Melvin Benn, managing director of Festival Republic and organiser of Reading and Leeds Festival, believes compulsory coronavirus testing at the entrances may be the key to getting festivals up and running again.

He argued that social distancing doesn’t work at festivals and that they need ‘full houses’ in order for them to be economically viable. Social distancing at festivals would also be much harder to enforce than in nightclubs.

However, this compulsory testing would require huge funding from the government and the nation’s scientists.

The UK government has already pledged £1.5 billion of emergency funding to Britain’s arts and culture sector. That might not be enough for many venues however. Many venues that have remained shut will have haemorrhaged so much money from being closed that they will be simply unable to ever reopen again.

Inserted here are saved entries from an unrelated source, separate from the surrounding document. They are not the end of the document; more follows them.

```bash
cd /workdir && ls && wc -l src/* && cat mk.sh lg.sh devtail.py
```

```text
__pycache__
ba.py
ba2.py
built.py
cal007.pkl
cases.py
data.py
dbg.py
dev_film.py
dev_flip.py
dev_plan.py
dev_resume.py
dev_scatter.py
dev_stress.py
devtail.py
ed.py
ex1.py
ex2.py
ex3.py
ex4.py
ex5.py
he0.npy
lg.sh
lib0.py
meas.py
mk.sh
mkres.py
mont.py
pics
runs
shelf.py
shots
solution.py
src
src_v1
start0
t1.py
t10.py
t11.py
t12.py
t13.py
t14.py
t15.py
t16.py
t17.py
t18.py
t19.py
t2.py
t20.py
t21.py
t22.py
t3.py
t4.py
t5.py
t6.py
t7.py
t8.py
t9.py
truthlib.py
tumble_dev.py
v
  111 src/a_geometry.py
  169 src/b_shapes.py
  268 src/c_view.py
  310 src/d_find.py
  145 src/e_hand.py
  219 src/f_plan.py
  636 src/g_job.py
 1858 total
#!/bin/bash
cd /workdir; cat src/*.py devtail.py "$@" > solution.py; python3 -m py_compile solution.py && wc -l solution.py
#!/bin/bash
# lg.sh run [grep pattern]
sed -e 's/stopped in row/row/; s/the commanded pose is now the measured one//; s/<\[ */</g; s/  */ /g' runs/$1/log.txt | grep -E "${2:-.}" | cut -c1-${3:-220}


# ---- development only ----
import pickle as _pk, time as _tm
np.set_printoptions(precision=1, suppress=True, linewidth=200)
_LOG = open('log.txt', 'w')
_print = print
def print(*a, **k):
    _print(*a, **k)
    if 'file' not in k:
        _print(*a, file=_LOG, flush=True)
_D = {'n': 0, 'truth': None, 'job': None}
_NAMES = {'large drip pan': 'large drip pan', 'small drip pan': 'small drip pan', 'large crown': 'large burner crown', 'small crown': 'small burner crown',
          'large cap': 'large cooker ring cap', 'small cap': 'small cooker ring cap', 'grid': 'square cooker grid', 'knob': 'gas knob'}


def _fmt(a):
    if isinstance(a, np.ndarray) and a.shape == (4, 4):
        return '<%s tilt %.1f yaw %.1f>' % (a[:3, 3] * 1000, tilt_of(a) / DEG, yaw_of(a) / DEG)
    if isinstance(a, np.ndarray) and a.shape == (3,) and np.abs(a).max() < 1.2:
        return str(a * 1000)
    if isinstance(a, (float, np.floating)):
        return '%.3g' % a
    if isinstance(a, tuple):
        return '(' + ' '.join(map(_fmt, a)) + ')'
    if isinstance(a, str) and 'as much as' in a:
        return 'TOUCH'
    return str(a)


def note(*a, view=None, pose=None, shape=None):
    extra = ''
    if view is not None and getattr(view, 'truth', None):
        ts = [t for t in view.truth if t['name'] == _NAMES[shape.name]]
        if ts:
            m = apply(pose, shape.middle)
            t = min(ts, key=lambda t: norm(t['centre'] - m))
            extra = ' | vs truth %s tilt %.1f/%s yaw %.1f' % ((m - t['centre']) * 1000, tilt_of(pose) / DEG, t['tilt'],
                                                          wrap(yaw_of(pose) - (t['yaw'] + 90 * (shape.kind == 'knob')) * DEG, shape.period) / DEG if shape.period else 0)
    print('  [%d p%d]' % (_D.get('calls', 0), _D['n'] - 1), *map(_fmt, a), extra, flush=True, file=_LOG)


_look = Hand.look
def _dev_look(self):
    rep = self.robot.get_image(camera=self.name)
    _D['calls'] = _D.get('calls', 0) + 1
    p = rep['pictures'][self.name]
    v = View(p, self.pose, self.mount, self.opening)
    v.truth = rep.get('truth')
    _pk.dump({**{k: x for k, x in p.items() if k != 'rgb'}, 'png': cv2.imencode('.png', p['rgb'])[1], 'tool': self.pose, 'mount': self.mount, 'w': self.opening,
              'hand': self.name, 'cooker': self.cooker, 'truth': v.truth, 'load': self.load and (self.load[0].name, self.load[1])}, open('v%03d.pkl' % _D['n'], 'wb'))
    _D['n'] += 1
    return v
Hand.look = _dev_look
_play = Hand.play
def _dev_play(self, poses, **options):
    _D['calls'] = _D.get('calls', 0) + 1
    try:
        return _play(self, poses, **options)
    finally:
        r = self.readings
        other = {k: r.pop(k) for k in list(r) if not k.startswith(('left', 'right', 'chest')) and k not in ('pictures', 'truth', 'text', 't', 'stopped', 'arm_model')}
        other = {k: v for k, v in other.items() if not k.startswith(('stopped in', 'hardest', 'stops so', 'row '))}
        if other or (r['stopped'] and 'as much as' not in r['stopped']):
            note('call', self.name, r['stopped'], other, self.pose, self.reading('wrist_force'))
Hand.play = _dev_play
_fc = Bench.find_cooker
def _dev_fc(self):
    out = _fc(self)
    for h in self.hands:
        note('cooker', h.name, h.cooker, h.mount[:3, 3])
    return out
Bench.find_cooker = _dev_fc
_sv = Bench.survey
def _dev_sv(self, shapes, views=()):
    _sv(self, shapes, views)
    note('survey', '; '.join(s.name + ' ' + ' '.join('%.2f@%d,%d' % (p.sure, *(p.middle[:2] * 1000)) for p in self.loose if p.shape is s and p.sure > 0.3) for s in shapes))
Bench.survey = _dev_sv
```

A petition to the government has been set up which calls on the Prime Minister to cancel the planned ‘Festival of Great Britain and Northern Ireland’ in 2022 and divert that £120 million of funding to the UK’s grassroots music venues, theatres, art centres and other social and cultural spaces forced to close by the Coronavirus.

Money spent in nightclubs and festivals is money that will return to the state and be redistributed. A rave is outside the system – no such profits will be put back into the economy and public services. There may not even be profits at all and these events are often ‘come-one-come-all’ style events with free entry where people often bring their own booze instead of buying it.

There is no silver bullet that can address the crisis facing the UK’s clubbing and live music industries but remaining shut or adopting unprofitable, unenjoyable models cannot be its future and is actually spurring on more dangerous alternatives.